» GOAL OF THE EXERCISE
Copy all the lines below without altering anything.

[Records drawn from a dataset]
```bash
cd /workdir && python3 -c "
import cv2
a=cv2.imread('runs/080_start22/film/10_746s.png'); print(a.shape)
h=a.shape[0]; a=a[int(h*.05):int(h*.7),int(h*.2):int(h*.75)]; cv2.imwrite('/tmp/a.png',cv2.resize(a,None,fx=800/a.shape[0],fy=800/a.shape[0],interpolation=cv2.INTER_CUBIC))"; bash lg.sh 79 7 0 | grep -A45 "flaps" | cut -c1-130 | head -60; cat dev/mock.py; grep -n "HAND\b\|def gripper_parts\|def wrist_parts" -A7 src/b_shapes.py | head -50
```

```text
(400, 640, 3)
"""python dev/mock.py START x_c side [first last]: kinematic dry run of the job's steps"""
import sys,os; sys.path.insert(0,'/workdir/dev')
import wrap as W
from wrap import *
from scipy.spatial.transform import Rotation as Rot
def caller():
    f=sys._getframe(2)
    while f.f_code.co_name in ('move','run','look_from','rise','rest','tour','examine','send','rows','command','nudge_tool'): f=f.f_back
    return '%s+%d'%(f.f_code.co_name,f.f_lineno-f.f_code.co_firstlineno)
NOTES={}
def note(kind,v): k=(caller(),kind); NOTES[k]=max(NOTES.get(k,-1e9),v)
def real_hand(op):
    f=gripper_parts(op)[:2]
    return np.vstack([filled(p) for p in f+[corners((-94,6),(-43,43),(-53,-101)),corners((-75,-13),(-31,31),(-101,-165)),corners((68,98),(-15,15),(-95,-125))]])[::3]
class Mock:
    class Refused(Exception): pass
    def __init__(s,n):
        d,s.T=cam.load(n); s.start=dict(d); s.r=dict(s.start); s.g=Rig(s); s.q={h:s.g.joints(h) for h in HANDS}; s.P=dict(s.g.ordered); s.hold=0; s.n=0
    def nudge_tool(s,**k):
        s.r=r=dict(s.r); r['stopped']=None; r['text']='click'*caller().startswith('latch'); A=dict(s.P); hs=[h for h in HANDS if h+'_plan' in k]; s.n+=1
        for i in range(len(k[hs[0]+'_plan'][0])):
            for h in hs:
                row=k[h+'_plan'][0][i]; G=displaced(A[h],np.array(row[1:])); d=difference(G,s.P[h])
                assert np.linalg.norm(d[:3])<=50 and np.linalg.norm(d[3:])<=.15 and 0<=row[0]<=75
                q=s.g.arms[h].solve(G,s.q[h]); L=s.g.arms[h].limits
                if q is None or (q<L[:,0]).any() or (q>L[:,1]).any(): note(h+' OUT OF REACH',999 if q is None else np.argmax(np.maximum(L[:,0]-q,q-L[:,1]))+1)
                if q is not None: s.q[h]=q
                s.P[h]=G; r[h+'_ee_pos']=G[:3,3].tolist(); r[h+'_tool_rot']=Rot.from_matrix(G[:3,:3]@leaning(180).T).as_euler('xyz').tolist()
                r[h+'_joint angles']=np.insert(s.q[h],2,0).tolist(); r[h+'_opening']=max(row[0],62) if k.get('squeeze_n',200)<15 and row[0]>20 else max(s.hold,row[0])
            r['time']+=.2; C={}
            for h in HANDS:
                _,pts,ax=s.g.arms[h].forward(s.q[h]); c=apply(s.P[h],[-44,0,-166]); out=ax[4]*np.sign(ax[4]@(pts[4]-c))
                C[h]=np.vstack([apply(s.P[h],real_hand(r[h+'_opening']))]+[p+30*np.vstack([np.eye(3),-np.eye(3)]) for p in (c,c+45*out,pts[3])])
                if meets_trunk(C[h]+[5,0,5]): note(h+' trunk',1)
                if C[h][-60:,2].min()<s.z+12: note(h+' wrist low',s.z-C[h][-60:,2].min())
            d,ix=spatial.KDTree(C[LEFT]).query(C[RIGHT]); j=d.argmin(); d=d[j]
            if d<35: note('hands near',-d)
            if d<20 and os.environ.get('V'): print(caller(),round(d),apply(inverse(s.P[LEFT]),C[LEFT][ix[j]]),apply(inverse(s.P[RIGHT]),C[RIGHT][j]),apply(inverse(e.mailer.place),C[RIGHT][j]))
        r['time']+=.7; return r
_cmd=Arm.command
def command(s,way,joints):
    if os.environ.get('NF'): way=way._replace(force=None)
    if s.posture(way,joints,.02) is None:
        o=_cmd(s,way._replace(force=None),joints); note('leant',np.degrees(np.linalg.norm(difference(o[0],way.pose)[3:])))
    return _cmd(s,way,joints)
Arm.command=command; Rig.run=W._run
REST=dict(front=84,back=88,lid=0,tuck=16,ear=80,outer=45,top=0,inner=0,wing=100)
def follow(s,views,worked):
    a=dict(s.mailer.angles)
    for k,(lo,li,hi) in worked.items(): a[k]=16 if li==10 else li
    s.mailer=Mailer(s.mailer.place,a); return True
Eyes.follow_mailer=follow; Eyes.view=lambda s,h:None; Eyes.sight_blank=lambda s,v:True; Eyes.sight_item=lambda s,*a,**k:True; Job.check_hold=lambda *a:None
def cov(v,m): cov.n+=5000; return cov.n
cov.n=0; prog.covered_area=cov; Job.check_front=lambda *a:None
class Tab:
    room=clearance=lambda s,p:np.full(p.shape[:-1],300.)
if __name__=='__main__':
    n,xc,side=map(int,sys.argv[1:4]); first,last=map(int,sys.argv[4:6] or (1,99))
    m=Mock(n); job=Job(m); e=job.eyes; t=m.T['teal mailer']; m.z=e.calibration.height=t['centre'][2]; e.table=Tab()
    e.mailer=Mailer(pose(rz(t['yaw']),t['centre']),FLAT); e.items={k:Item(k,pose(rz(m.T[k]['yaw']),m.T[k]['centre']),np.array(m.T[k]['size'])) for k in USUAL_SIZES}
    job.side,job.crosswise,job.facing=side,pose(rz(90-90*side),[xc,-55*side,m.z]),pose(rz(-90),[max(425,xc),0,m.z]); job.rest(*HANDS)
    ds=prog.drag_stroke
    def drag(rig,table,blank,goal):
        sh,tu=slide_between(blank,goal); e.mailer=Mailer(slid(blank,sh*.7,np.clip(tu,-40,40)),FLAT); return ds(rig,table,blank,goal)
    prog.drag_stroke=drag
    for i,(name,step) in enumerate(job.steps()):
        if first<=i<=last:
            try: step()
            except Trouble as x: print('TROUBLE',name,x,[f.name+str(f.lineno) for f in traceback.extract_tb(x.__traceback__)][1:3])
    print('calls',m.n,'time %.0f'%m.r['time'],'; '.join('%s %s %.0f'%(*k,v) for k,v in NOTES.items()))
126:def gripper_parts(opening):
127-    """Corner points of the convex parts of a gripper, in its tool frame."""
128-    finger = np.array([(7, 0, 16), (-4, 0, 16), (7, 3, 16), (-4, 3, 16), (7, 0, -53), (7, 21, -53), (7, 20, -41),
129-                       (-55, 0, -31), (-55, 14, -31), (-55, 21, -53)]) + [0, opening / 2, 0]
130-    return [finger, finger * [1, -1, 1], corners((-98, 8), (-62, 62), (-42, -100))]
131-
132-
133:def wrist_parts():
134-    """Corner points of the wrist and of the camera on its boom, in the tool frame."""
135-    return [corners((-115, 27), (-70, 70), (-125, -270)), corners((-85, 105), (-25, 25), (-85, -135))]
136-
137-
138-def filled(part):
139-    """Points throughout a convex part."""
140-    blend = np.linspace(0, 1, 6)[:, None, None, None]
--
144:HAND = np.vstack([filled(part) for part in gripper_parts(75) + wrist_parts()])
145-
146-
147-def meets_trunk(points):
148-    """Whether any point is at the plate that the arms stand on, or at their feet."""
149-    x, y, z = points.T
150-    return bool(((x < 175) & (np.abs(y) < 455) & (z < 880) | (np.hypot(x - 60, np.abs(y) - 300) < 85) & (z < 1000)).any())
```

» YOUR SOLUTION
```bash
cd /workdir && python3 -c "
import cv2
a=cv2.imread('runs/080_start22/film/10_746s.png'); print(a.shape)
h=a.shape[0]; a=a[int(h*.05):int(h*.7),int(h*.2):int(h*.75)]; cv2.imwrite('/tmp/a.png',cv2.resize(a,None,fx=800/a.shape[0],fy=800/a.shape[0],interpolation=cv2.INTER_CUBIC))"; bash lg.sh 79 7 0 | grep -A45 "flaps" | cut -c1-130 | head -60; cat dev/mock.py; grep -n "HAND\b\|def gripper_parts\|def wrist_parts" -A7 src/b_shapes.py | head -50
```

```text
(400, 640, 3)
"""python dev/mock.py START x_c side [first last]: kinematic dry run of the job's steps"""
import sys,os; sys.path.insert(0,'/workdir/dev')
import wrap as W
from wrap import *
from scipy.spatial.transform import Rotation as Rot
def caller():
    f=sys._getframe(2)
    while f.f_code.co_name in ('move','run','look_from','rise','rest','tour','examine','send','rows','command','nudge_tool'): f=f.f_back
    return '%s+%d'%(f.f_code.co_name,f.f_lineno-f.f_code.co_firstlineno)
NOTES={}
def note(kind,v): k=(caller(),kind); NOTES[k]=max(NOTES.get(k,-1e9),v)
def real_hand(op):
    f=gripper_parts(op)[:2]
    return np.vstack([filled(p) for p in f+[corners((-94,6),(-43,43),(-53,-101)),corners((-75,-13),(-31,31),(-101,-165)),corners((68,98),(-15,15),(-95,-125))]])[::3]
class Mock:
    class Refused(Exception): pass
    def __init__(s,n):
        d,s.T=cam.load(n); s.start=dict(d); s.r=dict(s.start); s.g=Rig(s); s.q={h:s.g.joints(h) for h in HANDS}; s.P=dict(s.g.ordered); s.hold=0; s.n=0
    def nudge_tool(s,**k):
        s.r=r=dict(s.r); r['stopped']=None; r['text']='click'*caller().startswith('latch'); A=dict(s.P); hs=[h for h in HANDS if h+'_plan' in k]; s.n+=1
        for i in range(len(k[hs[0]+'_plan'][0])):
            for h in hs:
                row=k[h+'_plan'][0][i]; G=displaced(A[h],np.array(row[1:])); d=difference(G,s.P[h])
                assert np.linalg.norm(d[:3])<=50 and np.linalg.norm(d[3:])<=.15 and 0<=row[0]<=75
                q=s.g.arms[h].solve(G,s.q[h]); L=s.g.arms[h].limits
                if q is None or (q<L[:,0]).any() or (q>L[:,1]).any(): note(h+' OUT OF REACH',999 if q is None else np.argmax(np.maximum(L[:,0]-q,q-L[:,1]))+1)
                if q is not None: s.q[h]=q
                s.P[h]=G; r[h+'_ee_pos']=G[:3,3].tolist(); r[h+'_tool_rot']=Rot.from_matrix(G[:3,:3]@leaning(180).T).as_euler('xyz').tolist()
                r[h+'_joint angles']=np.insert(s.q[h],2,0).tolist(); r[h+'_opening']=max(row[0],62) if k.get('squeeze_n',200)<15 and row[0]>20 else max(s.hold,row[0])
            r['time']+=.2; C={}
            for h in HANDS:
                _,pts,ax=s.g.arms[h].forward(s.q[h]); c=apply(s.P[h],[-44,0,-166]); out=ax[4]*np.sign(ax[4]@(pts[4]-c))
                C[h]=np.vstack([apply(s.P[h],real_hand(r[h+'_opening']))]+[p+30*np.vstack([np.eye(3),-np.eye(3)]) for p in (c,c+45*out,pts[3])])
                if meets_trunk(C[h]+[5,0,5]): note(h+' trunk',1)
                if C[h][-60:,2].min()<s.z+12: note(h+' wrist low',s.z-C[h][-60:,2].min())
            d,ix=spatial.KDTree(C[LEFT]).query(C[RIGHT]); j=d.argmin(); d=d[j]
            if d<35: note('hands near',-d)
            if d<20 and os.environ.get('V'): print(caller(),round(d),apply(inverse(s.P[LEFT]),C[LEFT][ix[j]]),apply(inverse(s.P[RIGHT]),C[RIGHT][j]),apply(inverse(e.mailer.place),C[RIGHT][j]))
        r['time']+=.7; return r
_cmd=Arm.command
def command(s,way,joints):
    if os.environ.get('NF'): way=way._replace(force=None)
    if s.posture(way,joints,.02) is None:
        o=_cmd(s,way._replace(force=None),joints); note('leant',np.degrees(np.linalg.norm(difference(o[0],way.pose)[3:])))
    return _cmd(s,way,joints)
Arm.command=command; Rig.run=W._run
REST=dict(front=84,back=88,lid=0,tuck=16,ear=80,outer=45,top=0,inner=0,wing=100)
def follow(s,views,worked):
    a=dict(s.mailer.angles)
    for k,(lo,li,hi) in worked.items(): a[k]=16 if li==10 else li
    s.mailer=Mailer(s.mailer.place,a); return True
Eyes.follow_mailer=follow; Eyes.view=lambda s,h:None; Eyes.sight_blank=lambda s,v:True; Eyes.sight_item=lambda s,*a,**k:True; Job.check_hold=lambda *a:None
def cov(v,m): cov.n+=5000; return cov.n
cov.n=0; prog.covered_area=cov; Job.check_front=lambda *a:None
class Tab:
    room=clearance=lambda s,p:np.full(p.shape[:-1],300.)
if __name__=='__main__':
    n,xc,side=map(int,sys.argv[1:4]); first,last=map(int,sys.argv[4:6] or (1,99))
    m=Mock(n); job=Job(m); e=job.eyes; t=m.T['teal mailer']; m.z=e.calibration.height=t['centre'][2]; e.table=Tab()
    e.mailer=Mailer(pose(rz(t['yaw']),t['centre']),FLAT); e.items={k:Item(k,pose(rz(m.T[k]['yaw']),m.T[k]['centre']),np.array(m.T[k]['size'])) for k in USUAL_SIZES}
    job.side,job.crosswise,job.facing=side,pose(rz(90-90*side),[xc,-55*side,m.z]),pose(rz(-90),[max(425,xc),0,m.z]); job.rest(*HANDS)
    ds=prog.drag_stroke
    def drag(rig,table,blank,goal):
        sh,tu=slide_between(blank,goal); e.mailer=Mailer(slid(blank,sh*.7,np.clip(tu,-40,40)),FLAT); return ds(rig,table,blank,goal)
    prog.drag_stroke=drag
    for i,(name,step) in enumerate(job.steps()):
        if first<=i<=last:
            try: step()
            except Trouble as x: print('TROUBLE',name,x,[f.name+str(f.lineno) for f in traceback.extract_tb(x.__traceback__)][1:3])
    print('calls',m.n,'time %.0f'%m.r['time'],'; '.join('%s %s %.0f'%(*k,v) for k,v in NOTES.items()))
126:def gripper_parts(opening):
127-    """Corner points of the convex parts of a gripper, in its tool frame."""
128-    finger = np.array([(7, 0, 16), (-4, 0, 16), (7, 3, 16), (-4, 3, 16), (7, 0, -53), (7, 21, -53), (7, 20, -41),
129-                       (-55, 0, -31), (-55, 14, -31), (-55, 21, -53)]) + [0, opening / 2, 0]
130-    return [finger, finger * [1, -1, 1], corners((-98, 8), (-62, 62), (-42, -100))]
131-
132-
133:def wrist_parts():
134-    """Corner points of the wrist and of the camera on its boom, in the tool frame."""
135-    return [corners((-115, 27), (-70, 70), (-125, -270)), corners((-85, 105), (-25, 25), (-85, -135))]
136-
137-
138-def filled(part):
139-    """Points throughout a convex part."""
140-    blend = np.linspace(0, 1, 6)[:, None, None, None]
--
144:HAND = np.vstack([filled(part) for part in gripper_parts(75) + wrist_parts()])
145-
146-
147-def meets_trunk(points):
148-    """Whether any point is at the plate that the arms stand on, or at their feet."""
149-    x, y, z = points.T
150-    return bool(((x < 175) & (np.abs(y) < 455) & (z < 880) | (np.hypot(x - 60, np.abs(y) - 300) < 85) & (z < 1000)).any())
```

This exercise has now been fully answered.